A characterization of $\mathop{\rm Ext}(G,\mathbb Z)$ assuming $(V=L)$
Volume 193 / 2007
Fundamenta Mathematicae 193 (2007), 141-151
MSC: Primary 20K15, 20K20,
20K35, 20K40; Secondary 18E99, 20J05.
DOI: 10.4064/fm193-2-3
Abstract
We complete the characterization of $\mathop{\rm Ext}(G,\mathbb Z)$ for any torsion-free abelian group $G$ assuming Gödel's axiom of constructibility plus there is no weakly compact cardinal.

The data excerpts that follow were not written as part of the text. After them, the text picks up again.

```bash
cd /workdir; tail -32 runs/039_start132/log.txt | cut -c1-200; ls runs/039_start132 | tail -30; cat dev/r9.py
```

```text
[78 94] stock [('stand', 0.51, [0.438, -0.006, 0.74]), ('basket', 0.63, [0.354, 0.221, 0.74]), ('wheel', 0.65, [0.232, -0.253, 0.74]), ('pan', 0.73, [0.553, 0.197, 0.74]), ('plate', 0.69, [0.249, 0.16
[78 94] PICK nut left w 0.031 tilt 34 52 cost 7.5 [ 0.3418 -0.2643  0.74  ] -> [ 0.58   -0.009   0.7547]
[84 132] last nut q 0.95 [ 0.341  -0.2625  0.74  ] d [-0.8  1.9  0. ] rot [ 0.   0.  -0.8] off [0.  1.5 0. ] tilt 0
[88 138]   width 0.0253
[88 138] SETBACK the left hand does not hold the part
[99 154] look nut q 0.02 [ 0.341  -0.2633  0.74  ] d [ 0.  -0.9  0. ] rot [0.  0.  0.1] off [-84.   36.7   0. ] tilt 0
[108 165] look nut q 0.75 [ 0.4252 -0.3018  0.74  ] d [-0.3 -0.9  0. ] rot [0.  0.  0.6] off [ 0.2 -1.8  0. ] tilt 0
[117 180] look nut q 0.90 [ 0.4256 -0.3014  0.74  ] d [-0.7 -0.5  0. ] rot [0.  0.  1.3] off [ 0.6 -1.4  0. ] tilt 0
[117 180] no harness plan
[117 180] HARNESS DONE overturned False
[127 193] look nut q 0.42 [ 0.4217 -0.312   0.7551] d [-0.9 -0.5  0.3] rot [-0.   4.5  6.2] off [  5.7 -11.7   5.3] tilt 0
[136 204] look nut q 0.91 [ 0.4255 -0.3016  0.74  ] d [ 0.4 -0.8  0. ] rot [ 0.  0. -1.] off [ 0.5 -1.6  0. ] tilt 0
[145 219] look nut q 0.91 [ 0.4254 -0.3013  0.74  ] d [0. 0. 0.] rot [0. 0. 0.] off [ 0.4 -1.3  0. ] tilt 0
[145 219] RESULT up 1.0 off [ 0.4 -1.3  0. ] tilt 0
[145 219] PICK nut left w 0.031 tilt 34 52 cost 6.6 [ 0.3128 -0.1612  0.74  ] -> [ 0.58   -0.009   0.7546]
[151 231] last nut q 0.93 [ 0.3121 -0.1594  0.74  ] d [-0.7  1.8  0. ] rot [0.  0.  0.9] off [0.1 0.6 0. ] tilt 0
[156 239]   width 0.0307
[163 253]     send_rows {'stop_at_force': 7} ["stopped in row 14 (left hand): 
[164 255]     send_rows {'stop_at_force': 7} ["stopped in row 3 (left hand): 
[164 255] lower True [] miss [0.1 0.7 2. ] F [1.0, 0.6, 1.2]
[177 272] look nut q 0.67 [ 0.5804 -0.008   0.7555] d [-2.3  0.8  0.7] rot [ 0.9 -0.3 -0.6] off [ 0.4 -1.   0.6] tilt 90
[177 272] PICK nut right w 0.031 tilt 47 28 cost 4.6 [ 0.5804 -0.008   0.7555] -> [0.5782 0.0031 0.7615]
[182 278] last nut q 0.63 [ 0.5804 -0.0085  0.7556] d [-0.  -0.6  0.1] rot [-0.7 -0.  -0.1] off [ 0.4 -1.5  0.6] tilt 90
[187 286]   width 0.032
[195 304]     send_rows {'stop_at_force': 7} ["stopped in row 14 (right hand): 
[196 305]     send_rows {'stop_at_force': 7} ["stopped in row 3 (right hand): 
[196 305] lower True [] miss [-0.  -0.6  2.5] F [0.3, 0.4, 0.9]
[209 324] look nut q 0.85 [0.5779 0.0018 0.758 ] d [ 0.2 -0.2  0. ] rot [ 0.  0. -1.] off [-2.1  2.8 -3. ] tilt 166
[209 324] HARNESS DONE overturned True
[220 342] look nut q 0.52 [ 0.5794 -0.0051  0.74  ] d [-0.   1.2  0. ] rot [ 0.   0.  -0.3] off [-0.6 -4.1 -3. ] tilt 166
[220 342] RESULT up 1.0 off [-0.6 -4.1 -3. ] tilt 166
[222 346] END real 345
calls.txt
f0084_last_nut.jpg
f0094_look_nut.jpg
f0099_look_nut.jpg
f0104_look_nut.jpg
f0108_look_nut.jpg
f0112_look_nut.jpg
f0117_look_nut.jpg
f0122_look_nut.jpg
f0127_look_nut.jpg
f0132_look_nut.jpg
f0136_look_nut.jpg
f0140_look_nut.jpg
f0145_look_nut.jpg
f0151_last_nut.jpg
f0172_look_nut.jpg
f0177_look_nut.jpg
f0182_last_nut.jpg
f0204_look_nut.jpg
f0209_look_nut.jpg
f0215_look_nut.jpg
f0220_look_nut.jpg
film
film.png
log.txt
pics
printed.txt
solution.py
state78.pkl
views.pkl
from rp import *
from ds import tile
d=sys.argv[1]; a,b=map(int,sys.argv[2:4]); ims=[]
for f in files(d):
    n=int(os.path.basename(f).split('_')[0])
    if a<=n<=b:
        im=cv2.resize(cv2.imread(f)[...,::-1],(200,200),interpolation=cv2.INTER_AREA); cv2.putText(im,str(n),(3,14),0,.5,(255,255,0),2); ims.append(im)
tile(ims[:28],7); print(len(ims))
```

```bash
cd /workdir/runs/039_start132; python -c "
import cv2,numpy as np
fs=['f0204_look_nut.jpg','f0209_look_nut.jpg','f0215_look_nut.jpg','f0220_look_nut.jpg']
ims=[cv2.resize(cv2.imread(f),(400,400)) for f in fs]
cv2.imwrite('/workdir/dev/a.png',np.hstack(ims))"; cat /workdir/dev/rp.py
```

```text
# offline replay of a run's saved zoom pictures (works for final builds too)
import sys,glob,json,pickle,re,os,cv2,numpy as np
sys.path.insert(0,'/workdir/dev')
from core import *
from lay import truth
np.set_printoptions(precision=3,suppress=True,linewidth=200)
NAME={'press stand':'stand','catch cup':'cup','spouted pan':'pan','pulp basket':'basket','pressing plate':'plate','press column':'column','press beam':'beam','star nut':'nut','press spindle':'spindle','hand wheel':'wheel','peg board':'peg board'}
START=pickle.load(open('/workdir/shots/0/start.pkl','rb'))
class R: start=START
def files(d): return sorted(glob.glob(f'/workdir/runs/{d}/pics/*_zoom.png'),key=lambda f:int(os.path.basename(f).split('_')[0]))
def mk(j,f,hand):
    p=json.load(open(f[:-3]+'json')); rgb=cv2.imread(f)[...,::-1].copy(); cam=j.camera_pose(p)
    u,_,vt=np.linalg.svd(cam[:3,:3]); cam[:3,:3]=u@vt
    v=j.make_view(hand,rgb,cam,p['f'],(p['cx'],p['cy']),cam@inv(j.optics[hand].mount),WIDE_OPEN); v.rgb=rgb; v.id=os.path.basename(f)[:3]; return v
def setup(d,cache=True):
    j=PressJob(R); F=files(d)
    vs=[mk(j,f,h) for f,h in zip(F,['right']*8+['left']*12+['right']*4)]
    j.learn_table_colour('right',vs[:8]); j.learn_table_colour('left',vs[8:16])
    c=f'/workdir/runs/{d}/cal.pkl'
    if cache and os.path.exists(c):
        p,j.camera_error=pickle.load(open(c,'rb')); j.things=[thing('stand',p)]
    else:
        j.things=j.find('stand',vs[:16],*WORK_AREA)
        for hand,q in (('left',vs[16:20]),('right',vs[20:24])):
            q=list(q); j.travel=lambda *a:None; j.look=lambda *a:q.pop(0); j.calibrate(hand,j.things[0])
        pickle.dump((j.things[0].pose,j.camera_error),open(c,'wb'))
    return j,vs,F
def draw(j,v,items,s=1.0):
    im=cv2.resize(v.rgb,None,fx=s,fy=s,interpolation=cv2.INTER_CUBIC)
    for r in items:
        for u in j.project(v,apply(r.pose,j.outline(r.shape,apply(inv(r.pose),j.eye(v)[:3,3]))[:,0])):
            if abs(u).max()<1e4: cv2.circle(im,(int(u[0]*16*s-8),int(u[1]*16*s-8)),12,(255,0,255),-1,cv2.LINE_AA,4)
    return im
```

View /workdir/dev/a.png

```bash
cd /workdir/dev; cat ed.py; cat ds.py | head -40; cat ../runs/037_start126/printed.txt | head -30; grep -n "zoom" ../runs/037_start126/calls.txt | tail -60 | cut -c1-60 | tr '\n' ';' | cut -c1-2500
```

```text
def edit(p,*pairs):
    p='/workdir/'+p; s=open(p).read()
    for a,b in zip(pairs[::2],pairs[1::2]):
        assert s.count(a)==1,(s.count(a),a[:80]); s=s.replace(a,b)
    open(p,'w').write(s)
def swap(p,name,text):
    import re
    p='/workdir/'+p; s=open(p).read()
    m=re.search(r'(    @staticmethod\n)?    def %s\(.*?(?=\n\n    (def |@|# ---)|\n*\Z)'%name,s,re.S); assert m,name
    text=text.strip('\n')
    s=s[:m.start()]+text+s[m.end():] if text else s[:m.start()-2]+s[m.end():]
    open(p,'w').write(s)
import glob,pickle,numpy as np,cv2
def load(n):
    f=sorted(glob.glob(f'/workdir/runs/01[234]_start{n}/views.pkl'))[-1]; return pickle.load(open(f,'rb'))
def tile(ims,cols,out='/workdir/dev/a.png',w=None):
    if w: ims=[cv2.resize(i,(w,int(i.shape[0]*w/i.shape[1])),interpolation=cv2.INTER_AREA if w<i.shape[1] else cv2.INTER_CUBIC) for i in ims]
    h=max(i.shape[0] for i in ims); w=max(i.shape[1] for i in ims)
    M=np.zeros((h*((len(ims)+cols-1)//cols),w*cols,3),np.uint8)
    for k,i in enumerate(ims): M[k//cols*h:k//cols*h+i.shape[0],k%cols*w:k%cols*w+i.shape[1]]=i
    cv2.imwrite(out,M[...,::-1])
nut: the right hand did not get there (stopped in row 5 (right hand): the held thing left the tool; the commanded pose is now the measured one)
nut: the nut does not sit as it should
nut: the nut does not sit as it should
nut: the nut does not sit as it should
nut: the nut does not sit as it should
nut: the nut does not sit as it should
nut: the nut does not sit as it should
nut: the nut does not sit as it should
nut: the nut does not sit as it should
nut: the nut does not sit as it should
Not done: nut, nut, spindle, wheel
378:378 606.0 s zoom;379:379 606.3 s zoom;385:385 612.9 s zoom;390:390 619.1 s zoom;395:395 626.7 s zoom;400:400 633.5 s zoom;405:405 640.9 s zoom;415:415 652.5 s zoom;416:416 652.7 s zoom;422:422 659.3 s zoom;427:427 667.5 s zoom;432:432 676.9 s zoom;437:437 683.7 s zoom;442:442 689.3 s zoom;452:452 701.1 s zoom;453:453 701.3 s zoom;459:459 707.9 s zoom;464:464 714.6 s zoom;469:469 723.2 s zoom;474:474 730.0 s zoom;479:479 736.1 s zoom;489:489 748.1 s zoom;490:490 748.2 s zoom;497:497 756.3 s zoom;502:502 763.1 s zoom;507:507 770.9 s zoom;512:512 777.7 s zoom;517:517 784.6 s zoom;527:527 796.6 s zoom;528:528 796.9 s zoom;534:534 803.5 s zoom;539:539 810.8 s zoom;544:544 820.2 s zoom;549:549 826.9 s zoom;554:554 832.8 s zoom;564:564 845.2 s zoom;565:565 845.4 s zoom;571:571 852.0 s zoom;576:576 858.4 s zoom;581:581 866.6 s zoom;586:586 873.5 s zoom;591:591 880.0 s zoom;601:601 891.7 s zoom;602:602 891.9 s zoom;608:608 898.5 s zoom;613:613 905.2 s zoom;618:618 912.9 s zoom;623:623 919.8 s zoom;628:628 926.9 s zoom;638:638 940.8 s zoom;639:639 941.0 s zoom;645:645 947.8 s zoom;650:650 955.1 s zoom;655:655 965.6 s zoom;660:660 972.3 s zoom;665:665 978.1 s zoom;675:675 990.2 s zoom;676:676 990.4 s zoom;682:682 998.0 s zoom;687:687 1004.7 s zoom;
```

In particular, we prove in $(V=L)$ that, for a singular cardinal $\nu$ of uncountable cofinality which is less than the first weakly compact cardinal and for every sequence $( \nu_p : p \in \varPi )$ of cardinals satisfying $\nu_p \leq 2^{\nu}$ (where $\varPi$ is the set of all primes), there is a torsion-free abelian group $G$ of size $\nu$ such that $\nu_p$ equals the $p$-rank of $\mathop{\rm Ext}(G,\mathbb Z)$ for every prime $p$ and $2^{\nu}$ is the torsion-free rank of $\mathop{\rm Ext}(G,\mathbb Z)$.